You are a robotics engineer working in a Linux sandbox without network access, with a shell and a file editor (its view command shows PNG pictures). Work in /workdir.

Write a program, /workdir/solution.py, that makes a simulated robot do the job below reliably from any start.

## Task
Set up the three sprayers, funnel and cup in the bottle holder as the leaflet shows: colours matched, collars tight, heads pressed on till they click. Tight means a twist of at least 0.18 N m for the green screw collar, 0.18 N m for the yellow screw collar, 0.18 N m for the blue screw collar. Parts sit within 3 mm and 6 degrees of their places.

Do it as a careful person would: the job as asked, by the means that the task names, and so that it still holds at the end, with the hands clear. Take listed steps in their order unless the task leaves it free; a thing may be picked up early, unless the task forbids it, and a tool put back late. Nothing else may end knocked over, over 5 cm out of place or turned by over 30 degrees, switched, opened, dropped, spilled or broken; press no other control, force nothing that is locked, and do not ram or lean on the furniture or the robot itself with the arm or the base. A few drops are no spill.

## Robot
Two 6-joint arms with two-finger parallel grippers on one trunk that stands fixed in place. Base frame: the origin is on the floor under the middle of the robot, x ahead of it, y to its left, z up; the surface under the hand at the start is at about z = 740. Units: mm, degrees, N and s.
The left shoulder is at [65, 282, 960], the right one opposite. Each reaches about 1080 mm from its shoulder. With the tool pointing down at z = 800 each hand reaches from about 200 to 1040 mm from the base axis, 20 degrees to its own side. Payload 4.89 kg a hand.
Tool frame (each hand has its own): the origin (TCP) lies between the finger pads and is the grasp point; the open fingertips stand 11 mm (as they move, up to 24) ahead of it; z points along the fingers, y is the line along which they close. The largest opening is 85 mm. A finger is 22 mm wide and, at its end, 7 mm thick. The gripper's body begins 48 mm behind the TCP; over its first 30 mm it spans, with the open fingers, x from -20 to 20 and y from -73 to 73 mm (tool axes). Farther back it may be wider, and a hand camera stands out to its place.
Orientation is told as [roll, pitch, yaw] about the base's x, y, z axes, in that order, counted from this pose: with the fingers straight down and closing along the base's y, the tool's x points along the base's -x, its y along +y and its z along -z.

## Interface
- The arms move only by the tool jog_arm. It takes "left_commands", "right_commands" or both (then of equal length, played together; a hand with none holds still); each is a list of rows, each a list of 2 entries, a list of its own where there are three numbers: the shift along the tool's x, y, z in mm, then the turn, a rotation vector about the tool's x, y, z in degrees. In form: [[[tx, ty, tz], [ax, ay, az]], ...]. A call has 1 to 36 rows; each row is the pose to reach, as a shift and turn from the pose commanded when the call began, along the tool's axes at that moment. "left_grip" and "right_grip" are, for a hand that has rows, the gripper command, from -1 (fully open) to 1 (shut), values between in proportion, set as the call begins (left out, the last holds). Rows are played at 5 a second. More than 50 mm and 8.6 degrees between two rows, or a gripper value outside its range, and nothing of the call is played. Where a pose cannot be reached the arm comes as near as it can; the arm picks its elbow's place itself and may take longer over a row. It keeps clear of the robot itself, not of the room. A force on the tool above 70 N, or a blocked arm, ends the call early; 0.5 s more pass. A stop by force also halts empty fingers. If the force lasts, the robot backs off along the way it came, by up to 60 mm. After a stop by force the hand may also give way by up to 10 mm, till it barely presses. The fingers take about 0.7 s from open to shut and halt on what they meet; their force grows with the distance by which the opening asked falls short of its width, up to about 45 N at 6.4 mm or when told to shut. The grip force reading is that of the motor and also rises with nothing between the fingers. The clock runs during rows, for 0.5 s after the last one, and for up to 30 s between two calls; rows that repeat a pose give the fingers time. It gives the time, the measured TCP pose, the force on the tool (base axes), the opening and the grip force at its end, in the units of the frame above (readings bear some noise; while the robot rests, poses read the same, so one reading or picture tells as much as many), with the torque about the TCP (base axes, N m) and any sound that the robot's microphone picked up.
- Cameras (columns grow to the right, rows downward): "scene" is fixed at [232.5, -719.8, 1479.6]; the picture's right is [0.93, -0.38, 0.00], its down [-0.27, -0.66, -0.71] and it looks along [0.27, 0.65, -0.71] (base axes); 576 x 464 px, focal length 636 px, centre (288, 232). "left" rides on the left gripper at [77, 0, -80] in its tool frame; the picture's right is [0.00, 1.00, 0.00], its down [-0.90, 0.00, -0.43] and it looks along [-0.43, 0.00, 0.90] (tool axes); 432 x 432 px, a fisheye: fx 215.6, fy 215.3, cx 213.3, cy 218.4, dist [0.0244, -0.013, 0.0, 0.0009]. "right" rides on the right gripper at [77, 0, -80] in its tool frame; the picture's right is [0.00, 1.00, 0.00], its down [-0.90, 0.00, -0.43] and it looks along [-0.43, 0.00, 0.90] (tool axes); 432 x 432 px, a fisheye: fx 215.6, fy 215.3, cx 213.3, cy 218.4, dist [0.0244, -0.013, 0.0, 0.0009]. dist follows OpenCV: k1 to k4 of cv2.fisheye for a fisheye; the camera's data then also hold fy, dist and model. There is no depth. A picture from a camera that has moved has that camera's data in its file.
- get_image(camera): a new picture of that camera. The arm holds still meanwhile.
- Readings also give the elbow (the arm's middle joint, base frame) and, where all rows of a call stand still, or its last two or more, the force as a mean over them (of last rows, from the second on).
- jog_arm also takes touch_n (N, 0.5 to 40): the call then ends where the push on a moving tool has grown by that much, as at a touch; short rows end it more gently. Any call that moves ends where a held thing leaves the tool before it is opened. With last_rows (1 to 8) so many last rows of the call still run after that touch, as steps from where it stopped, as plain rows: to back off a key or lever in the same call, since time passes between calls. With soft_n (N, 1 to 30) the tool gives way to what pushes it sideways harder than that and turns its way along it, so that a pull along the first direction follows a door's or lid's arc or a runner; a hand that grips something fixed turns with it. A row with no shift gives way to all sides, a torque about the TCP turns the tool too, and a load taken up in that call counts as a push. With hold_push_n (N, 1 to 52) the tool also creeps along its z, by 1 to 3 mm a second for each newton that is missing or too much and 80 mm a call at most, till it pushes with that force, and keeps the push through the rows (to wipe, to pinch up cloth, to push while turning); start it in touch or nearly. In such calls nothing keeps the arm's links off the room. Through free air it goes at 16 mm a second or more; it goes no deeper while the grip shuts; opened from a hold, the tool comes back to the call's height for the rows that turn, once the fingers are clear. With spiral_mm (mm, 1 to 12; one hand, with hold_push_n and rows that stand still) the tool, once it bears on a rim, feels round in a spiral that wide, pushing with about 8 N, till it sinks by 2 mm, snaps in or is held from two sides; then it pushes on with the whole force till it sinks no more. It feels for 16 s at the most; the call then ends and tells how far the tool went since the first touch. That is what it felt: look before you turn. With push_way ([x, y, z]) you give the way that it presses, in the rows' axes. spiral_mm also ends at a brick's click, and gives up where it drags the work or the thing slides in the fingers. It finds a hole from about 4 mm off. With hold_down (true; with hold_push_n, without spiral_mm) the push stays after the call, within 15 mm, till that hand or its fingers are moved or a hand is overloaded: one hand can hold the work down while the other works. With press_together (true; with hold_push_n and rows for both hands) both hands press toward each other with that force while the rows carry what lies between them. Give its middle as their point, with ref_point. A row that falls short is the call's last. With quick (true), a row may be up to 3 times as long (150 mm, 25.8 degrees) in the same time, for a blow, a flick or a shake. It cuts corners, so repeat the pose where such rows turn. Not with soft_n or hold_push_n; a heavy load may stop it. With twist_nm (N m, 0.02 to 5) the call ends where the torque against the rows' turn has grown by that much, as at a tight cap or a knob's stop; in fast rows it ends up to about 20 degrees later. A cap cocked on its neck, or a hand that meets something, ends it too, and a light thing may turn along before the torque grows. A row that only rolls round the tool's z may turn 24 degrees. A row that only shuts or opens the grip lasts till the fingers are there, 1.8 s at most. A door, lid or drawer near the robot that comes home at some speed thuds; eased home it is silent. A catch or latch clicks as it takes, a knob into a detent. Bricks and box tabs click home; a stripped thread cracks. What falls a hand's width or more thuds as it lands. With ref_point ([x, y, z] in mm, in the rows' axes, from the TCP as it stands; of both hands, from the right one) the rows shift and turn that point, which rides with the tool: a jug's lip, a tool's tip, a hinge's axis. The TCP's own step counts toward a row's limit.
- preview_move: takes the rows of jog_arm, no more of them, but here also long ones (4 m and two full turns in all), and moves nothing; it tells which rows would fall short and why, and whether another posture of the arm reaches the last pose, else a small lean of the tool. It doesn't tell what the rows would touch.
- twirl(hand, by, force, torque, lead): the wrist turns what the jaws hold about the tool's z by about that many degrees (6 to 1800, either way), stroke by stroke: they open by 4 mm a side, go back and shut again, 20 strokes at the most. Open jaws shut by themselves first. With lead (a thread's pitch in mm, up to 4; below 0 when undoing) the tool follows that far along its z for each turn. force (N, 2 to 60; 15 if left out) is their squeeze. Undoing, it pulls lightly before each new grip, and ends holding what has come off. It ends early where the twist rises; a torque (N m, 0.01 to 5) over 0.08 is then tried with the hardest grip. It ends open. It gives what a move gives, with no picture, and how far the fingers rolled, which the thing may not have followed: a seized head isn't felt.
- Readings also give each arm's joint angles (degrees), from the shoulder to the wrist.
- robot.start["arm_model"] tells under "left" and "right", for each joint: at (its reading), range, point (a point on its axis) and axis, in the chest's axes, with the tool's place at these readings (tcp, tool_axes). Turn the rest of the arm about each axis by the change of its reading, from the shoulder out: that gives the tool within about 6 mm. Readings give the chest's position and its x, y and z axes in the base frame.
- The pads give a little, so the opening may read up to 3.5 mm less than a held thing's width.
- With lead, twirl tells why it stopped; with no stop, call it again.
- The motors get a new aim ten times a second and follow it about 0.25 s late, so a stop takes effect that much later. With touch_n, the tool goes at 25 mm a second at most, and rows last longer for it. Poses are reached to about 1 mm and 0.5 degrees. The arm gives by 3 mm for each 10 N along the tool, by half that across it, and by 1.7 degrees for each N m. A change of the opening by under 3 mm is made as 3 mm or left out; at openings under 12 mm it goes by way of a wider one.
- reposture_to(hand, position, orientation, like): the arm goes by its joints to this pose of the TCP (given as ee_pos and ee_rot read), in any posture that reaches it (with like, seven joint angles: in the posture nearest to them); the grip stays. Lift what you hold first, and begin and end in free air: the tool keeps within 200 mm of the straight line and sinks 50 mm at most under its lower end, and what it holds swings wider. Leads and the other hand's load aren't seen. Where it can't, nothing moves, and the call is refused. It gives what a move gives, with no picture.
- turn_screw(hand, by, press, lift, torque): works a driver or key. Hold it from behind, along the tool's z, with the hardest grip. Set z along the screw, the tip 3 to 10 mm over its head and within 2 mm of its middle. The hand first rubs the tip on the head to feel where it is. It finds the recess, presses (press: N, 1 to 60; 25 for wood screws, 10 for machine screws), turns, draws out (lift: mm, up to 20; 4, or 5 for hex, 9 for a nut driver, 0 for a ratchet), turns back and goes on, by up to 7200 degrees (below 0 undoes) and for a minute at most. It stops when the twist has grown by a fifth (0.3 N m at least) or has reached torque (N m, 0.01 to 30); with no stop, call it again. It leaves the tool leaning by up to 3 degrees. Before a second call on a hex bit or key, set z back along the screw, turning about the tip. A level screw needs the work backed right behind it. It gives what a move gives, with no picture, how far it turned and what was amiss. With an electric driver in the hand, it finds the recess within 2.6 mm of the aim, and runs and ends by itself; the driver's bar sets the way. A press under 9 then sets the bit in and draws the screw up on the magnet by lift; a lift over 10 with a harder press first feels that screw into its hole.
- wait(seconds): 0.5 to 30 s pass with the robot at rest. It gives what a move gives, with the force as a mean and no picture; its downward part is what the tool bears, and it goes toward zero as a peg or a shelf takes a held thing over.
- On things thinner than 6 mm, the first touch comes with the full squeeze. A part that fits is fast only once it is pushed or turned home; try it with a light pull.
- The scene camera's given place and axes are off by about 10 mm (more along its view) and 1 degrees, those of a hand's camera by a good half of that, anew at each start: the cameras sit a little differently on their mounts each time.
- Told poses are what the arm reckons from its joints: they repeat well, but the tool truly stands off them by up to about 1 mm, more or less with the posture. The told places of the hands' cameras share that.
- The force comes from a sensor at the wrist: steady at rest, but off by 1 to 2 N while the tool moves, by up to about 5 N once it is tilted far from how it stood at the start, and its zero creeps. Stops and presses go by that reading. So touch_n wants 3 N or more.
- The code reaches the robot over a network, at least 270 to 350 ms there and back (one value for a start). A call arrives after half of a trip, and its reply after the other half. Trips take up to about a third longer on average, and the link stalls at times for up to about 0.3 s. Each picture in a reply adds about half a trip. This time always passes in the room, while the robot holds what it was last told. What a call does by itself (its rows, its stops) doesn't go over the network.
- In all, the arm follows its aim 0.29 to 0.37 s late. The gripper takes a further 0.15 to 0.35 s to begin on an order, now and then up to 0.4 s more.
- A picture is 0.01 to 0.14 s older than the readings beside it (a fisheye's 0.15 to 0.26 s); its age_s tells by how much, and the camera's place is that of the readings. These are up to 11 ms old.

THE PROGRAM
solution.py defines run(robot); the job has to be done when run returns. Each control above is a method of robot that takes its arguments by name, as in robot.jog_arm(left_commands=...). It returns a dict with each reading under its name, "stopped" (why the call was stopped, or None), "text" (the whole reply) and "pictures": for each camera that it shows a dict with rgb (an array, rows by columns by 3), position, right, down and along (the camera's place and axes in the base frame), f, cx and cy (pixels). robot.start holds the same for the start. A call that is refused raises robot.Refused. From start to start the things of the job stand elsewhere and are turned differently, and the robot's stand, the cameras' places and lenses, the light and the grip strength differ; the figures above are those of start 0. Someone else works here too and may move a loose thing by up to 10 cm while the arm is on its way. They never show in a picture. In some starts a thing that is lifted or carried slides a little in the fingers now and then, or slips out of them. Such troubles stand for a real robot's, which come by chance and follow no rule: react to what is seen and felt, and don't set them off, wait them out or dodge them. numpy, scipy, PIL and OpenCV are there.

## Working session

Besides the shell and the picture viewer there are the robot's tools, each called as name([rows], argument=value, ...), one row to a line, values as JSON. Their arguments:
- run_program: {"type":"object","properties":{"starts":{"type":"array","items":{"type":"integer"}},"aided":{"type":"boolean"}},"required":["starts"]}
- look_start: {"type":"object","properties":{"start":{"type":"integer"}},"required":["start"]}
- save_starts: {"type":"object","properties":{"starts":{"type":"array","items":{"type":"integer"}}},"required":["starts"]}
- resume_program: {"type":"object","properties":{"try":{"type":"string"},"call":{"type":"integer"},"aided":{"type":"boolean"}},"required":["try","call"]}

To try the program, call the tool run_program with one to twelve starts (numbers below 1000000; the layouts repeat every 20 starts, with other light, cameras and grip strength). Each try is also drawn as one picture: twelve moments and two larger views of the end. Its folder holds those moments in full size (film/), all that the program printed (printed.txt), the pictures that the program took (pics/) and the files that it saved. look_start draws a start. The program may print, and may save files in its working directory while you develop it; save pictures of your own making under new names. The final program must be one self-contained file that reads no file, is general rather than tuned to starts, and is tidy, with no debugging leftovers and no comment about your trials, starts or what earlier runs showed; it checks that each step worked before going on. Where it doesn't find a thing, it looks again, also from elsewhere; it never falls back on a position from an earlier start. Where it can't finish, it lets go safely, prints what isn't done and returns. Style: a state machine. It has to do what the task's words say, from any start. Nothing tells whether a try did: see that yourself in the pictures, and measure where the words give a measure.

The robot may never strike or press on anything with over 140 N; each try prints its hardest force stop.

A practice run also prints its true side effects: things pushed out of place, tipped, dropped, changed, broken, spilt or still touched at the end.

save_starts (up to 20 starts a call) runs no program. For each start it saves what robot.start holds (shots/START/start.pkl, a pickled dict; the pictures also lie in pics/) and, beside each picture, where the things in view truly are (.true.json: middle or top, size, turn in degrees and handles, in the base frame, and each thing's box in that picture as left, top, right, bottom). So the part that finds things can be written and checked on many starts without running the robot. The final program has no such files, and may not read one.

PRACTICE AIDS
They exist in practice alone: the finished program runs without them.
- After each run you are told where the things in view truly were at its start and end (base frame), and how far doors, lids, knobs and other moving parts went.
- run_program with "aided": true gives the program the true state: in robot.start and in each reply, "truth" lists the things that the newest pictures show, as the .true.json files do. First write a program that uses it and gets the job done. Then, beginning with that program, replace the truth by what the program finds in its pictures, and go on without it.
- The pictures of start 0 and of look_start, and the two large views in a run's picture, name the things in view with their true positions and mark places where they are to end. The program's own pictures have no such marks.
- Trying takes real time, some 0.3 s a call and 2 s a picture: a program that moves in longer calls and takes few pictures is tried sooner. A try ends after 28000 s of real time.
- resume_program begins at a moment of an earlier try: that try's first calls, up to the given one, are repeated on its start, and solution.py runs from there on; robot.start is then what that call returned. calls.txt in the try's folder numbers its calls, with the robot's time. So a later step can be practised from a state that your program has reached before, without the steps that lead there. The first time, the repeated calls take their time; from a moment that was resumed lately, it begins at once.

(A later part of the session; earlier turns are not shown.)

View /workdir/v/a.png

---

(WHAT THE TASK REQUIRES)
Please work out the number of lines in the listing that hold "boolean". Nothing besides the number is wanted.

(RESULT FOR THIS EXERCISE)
2